The International Monetary Fund (IMF) has advised international decision-makers to keep a check on crypto. They follow heightening concerns highlighted by the war in Ukraine reports by the block.
The IMF in its Global Financial Stability Report spoke about the potential use of crypto in the Russian war against Ukraine. They have expressed that there is a threat poses to the stability of the existing financial systems.
According to IMF, “There has been an increased level of “cryptoization” of the global financial system amid the Ukrainian invasion by Russia and the COVID-19 pandemic.
IMF Report By Block
The Block reported that although much of this is due to general trading activity, the IMF warned that it could be used to circumvent identification checks in capital flows. This is essential, a means of anonymously transacting overseas.

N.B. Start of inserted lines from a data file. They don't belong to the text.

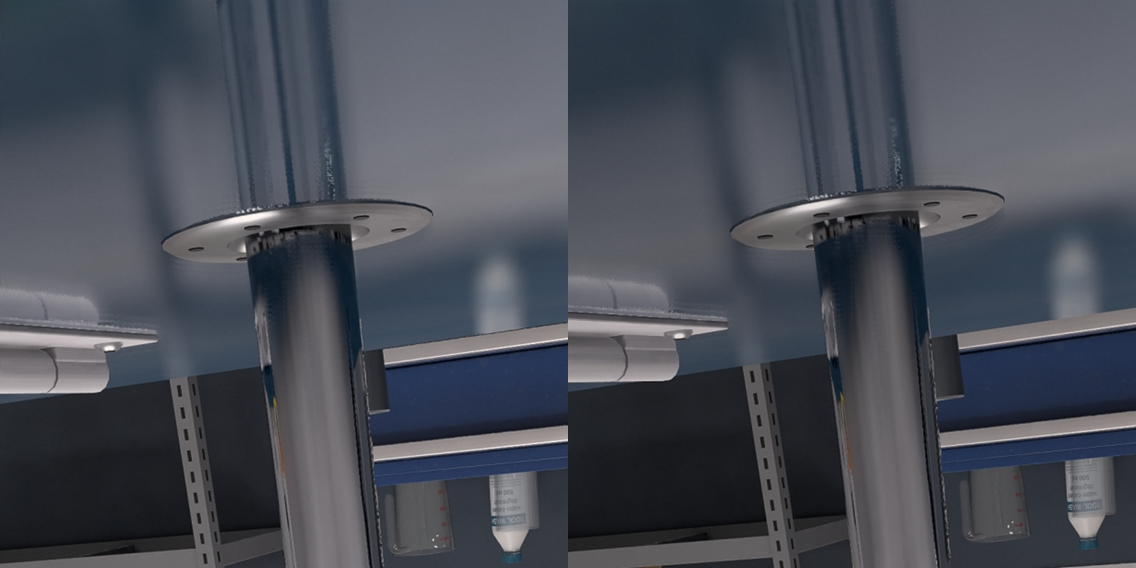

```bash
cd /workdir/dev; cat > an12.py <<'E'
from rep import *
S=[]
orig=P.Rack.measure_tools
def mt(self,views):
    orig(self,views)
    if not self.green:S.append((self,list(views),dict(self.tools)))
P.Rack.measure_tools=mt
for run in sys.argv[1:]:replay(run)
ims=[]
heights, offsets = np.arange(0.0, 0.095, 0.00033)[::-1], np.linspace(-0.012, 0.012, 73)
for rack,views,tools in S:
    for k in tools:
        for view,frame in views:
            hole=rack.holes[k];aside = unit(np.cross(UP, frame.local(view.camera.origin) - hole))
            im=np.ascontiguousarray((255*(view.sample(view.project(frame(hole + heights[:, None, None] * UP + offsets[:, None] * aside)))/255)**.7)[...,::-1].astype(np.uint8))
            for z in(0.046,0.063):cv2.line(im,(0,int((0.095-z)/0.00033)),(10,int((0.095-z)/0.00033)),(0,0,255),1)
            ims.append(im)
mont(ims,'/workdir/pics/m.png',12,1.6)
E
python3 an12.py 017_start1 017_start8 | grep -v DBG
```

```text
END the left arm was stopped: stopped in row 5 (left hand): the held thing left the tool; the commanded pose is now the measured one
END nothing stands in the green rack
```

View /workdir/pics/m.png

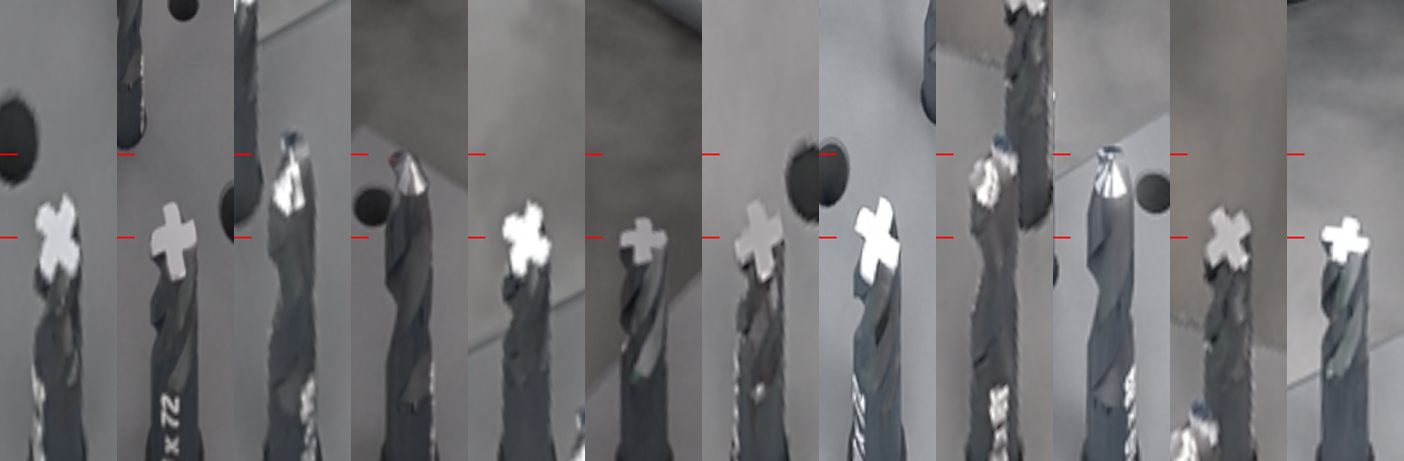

Although the US and UK regulators have asked crypto firms to be vigilant. However, people may use non-compliant exchanges, mixers or other means to evade sanctions.
In order to tackle crypto-specific risks, the IMF has advised international governments to implement the Financial Action Task Force standards. These standards include a travel rule for crypto assets that require exchanges to transmit sender and recipient identification information. Also implementation of additional laws and regulations on foreign exchange and capital flow management to cover crypto.
The report stated that “essential steps include developing a comprehensive, consistent, and coordinated regulatory approach to crypto assets, and applying it effectively to capital flow management measures; establishing international collaborative arrangements for implementation; addressing data gaps; and leveraging technology (“regtech and’ suptech”).”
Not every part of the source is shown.